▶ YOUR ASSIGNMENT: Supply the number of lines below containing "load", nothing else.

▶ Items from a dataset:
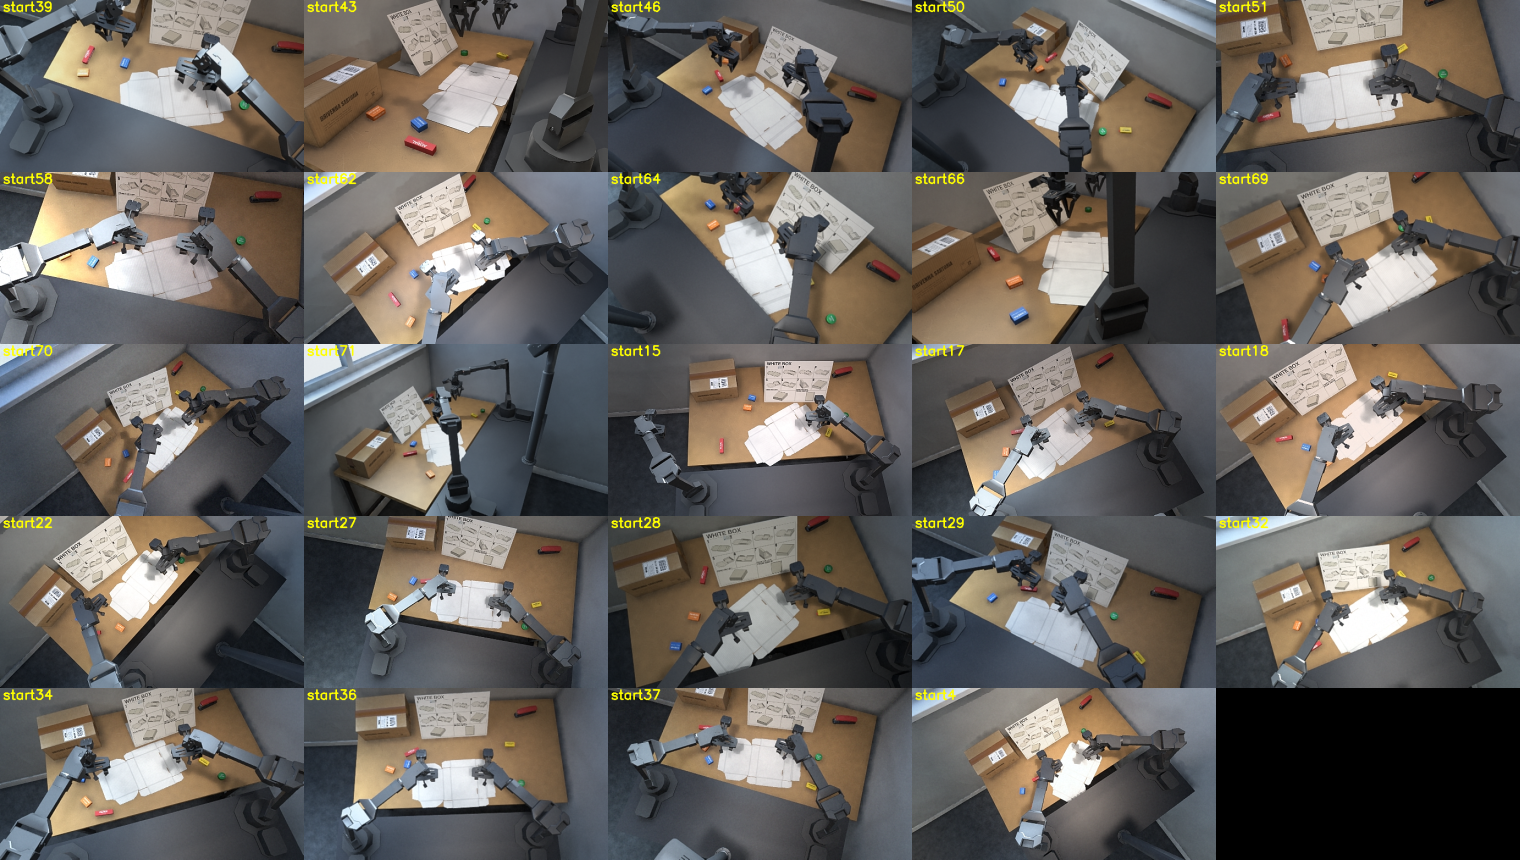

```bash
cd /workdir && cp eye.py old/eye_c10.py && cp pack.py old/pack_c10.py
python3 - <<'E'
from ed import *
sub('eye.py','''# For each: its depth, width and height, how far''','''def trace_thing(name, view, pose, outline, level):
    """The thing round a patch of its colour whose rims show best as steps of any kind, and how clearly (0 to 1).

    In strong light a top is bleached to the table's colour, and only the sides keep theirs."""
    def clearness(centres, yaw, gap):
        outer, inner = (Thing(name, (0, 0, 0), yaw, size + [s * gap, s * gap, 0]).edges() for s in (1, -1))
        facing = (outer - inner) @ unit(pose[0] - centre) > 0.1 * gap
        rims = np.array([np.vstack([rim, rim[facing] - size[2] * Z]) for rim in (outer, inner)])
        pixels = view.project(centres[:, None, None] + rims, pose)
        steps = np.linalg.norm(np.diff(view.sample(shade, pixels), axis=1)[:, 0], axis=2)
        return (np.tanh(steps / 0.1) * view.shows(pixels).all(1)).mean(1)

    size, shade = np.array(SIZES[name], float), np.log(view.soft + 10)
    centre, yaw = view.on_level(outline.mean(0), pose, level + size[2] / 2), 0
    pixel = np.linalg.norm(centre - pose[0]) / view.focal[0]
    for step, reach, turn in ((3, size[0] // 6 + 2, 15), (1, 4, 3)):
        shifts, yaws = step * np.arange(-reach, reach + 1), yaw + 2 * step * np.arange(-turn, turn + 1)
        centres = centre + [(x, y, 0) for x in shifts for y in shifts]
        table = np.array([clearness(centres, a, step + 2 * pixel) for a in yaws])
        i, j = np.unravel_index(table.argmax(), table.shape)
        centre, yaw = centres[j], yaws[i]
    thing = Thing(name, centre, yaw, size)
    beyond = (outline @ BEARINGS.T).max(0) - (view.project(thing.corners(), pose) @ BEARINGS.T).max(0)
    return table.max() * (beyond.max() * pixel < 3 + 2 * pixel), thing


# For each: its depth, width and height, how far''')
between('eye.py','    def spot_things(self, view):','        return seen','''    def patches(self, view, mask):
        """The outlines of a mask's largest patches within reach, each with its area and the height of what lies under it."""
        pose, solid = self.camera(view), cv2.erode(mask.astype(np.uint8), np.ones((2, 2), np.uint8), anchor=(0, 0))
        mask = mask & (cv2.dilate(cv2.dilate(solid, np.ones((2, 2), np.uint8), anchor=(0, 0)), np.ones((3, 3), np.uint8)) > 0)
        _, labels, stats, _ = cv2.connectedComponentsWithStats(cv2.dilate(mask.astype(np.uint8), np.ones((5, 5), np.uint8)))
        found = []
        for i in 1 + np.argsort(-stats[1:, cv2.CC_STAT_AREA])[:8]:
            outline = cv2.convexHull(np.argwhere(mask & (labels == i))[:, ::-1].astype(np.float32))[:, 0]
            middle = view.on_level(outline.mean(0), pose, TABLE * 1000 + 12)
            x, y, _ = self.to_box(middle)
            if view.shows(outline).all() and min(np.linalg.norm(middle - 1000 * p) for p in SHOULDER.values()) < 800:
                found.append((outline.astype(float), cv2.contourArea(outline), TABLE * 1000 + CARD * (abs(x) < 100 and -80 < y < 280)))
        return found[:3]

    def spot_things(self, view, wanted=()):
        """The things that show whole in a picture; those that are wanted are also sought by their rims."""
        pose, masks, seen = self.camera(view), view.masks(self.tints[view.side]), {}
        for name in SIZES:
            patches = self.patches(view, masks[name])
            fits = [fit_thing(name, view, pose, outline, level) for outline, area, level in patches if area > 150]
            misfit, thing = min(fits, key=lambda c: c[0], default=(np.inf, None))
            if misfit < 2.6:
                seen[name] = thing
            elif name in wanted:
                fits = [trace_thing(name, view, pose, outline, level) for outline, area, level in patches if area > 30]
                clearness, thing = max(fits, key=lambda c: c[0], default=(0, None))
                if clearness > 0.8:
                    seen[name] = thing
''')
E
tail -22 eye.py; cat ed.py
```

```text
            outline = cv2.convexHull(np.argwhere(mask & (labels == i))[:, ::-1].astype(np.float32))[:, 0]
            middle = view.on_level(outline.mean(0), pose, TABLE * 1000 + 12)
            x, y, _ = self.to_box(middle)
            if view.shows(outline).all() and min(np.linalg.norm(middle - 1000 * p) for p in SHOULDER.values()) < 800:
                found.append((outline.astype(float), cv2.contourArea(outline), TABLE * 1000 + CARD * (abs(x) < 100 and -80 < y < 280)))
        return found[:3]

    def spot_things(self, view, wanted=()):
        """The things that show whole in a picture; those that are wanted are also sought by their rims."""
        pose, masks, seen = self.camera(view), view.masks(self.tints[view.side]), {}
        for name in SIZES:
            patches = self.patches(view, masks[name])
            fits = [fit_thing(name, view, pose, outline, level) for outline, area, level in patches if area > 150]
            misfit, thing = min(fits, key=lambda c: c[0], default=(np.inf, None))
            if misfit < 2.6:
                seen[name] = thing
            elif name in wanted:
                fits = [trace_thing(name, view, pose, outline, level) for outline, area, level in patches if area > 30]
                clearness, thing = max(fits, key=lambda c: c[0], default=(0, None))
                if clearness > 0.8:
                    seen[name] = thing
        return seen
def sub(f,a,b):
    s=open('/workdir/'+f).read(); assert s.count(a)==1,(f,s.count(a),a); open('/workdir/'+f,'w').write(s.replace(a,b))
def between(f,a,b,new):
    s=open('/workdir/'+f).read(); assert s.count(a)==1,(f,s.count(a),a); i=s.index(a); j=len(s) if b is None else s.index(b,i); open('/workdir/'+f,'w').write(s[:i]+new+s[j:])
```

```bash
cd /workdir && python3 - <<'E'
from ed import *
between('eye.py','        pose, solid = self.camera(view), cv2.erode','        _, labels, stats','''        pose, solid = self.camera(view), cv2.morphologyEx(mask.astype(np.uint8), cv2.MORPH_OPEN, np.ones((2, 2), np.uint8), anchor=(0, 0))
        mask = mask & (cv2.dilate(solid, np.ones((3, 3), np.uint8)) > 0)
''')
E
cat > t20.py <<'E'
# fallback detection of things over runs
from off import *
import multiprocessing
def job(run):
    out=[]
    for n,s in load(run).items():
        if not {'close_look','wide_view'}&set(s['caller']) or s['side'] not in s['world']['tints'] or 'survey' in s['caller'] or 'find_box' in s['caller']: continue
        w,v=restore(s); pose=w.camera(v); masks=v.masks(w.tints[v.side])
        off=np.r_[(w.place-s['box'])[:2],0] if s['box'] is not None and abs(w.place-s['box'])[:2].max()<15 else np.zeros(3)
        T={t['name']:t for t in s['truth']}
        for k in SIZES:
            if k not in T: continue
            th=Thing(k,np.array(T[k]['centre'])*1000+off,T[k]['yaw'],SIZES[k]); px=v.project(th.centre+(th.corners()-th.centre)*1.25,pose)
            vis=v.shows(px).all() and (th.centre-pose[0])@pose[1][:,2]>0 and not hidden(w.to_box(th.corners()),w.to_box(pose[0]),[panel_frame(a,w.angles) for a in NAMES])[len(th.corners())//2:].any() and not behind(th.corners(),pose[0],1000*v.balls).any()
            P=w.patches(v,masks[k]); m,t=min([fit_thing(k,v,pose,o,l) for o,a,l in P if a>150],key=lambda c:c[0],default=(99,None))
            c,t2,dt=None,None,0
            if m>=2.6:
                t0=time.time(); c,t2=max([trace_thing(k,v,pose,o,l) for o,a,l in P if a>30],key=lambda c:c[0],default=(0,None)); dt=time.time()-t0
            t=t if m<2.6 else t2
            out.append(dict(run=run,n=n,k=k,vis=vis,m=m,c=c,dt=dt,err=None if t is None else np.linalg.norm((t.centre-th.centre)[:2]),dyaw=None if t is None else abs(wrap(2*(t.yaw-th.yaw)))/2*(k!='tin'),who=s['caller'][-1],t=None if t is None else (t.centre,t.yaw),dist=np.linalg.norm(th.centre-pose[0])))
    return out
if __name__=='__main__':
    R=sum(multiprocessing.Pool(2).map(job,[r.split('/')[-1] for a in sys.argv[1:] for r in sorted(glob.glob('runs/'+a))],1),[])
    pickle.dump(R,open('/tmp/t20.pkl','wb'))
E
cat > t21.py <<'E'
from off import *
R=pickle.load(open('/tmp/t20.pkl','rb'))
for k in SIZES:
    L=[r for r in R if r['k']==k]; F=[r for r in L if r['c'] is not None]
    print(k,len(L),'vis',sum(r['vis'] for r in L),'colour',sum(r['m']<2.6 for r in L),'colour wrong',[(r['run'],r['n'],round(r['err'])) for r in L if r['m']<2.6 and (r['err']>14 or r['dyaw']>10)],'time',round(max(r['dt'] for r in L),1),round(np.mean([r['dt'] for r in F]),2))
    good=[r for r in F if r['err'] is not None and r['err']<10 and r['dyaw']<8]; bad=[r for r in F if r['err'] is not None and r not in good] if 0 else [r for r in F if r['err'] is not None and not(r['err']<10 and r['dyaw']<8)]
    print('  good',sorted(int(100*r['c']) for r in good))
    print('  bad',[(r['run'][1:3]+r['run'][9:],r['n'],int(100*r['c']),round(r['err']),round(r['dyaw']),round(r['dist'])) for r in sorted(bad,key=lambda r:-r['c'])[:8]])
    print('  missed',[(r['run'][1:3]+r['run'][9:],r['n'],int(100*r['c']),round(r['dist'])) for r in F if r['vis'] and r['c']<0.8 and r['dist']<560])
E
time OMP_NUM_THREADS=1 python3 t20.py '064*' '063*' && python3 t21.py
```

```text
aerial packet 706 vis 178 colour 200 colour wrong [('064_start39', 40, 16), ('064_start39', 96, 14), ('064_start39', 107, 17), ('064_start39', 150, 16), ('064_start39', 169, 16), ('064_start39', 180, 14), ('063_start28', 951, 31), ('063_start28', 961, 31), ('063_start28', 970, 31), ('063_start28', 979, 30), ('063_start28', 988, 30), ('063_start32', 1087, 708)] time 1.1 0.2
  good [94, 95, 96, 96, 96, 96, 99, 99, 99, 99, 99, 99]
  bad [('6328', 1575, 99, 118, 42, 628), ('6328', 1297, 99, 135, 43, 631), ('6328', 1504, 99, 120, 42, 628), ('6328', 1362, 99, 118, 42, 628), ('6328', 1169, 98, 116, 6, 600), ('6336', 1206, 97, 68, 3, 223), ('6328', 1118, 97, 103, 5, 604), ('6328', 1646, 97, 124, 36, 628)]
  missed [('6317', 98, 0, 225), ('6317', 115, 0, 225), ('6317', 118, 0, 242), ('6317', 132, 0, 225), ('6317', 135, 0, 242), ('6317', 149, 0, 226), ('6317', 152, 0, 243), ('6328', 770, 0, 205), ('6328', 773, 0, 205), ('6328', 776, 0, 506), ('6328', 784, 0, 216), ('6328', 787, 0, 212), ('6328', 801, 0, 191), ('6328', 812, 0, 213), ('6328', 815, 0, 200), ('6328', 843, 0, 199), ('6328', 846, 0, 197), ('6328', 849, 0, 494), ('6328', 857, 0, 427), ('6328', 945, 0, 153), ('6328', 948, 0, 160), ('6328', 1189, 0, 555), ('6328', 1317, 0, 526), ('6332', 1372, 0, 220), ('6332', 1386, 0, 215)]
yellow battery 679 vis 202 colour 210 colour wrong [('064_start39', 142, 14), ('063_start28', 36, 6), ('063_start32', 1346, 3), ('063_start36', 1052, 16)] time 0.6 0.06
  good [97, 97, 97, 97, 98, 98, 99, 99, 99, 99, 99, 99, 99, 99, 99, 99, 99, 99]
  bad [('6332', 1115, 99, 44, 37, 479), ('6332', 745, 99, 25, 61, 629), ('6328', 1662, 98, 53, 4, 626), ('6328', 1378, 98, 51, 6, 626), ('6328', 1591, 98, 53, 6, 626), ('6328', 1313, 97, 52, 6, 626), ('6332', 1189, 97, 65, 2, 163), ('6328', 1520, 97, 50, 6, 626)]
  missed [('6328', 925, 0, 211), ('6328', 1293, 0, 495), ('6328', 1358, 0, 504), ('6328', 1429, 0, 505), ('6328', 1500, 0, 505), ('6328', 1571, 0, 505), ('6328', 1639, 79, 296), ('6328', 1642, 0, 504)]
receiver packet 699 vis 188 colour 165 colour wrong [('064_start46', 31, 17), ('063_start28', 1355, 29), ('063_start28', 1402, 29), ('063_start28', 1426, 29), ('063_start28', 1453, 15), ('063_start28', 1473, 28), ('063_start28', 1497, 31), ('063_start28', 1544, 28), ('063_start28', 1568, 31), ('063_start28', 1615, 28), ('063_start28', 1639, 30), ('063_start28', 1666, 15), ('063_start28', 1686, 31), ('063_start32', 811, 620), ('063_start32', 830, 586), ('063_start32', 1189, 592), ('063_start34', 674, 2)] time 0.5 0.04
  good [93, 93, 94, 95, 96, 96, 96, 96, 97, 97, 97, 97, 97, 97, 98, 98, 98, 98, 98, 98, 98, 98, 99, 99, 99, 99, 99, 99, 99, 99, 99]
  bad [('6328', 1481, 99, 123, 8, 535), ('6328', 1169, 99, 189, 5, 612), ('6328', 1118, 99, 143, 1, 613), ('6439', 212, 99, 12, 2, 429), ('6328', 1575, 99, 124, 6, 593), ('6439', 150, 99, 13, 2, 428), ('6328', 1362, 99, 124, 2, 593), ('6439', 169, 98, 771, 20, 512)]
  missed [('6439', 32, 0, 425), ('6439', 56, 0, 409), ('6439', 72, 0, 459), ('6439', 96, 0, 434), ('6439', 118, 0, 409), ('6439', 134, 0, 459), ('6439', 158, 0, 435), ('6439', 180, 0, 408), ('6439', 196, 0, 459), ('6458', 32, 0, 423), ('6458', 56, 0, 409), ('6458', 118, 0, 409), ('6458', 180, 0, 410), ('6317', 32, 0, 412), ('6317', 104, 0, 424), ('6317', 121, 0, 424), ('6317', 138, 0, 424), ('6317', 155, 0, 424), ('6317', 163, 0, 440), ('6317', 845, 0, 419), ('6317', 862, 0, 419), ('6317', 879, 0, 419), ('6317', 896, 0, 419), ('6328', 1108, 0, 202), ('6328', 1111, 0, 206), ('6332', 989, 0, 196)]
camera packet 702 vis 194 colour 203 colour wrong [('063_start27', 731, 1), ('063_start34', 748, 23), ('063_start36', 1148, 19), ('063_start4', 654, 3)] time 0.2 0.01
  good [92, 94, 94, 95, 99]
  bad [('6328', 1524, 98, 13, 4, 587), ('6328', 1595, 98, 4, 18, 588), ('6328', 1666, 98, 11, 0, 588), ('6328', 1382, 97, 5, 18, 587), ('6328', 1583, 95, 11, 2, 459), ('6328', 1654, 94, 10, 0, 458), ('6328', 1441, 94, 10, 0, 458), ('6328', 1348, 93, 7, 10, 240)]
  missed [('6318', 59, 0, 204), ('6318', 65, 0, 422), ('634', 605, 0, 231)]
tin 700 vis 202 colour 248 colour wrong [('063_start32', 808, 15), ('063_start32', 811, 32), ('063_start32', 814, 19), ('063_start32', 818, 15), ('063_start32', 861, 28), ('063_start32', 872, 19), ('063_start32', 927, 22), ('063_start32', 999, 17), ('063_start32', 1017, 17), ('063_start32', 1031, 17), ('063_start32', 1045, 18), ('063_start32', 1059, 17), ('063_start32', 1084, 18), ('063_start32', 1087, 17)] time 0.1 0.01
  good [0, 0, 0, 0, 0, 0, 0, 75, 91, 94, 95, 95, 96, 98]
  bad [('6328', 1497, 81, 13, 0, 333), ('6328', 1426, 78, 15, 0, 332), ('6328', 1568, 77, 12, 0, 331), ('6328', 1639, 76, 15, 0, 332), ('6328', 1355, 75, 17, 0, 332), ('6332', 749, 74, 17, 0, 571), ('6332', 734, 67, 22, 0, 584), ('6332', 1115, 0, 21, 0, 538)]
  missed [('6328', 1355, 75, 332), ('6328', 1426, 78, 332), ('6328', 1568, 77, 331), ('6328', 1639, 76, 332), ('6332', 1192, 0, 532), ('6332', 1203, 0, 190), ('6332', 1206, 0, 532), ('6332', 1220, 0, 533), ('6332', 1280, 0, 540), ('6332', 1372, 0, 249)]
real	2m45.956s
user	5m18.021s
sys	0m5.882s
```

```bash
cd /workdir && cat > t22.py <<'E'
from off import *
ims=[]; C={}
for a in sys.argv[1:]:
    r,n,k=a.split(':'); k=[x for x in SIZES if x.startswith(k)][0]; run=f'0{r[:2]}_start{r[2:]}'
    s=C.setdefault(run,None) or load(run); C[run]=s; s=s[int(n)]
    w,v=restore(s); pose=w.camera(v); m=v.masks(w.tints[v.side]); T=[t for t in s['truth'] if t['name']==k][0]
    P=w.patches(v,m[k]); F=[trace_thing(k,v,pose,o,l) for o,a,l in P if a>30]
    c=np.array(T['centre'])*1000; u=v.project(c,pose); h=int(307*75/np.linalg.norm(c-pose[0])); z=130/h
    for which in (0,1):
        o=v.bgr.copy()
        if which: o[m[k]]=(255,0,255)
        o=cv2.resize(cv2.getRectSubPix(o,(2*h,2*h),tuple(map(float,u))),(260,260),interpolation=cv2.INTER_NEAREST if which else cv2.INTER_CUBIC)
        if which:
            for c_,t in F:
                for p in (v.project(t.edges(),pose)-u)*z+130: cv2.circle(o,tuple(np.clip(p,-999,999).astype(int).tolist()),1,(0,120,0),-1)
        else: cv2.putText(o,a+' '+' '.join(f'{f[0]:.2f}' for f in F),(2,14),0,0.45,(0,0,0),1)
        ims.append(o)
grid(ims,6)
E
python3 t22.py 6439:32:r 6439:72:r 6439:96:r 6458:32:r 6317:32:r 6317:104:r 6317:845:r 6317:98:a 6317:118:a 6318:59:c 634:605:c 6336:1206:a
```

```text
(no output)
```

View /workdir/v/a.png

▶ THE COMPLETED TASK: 3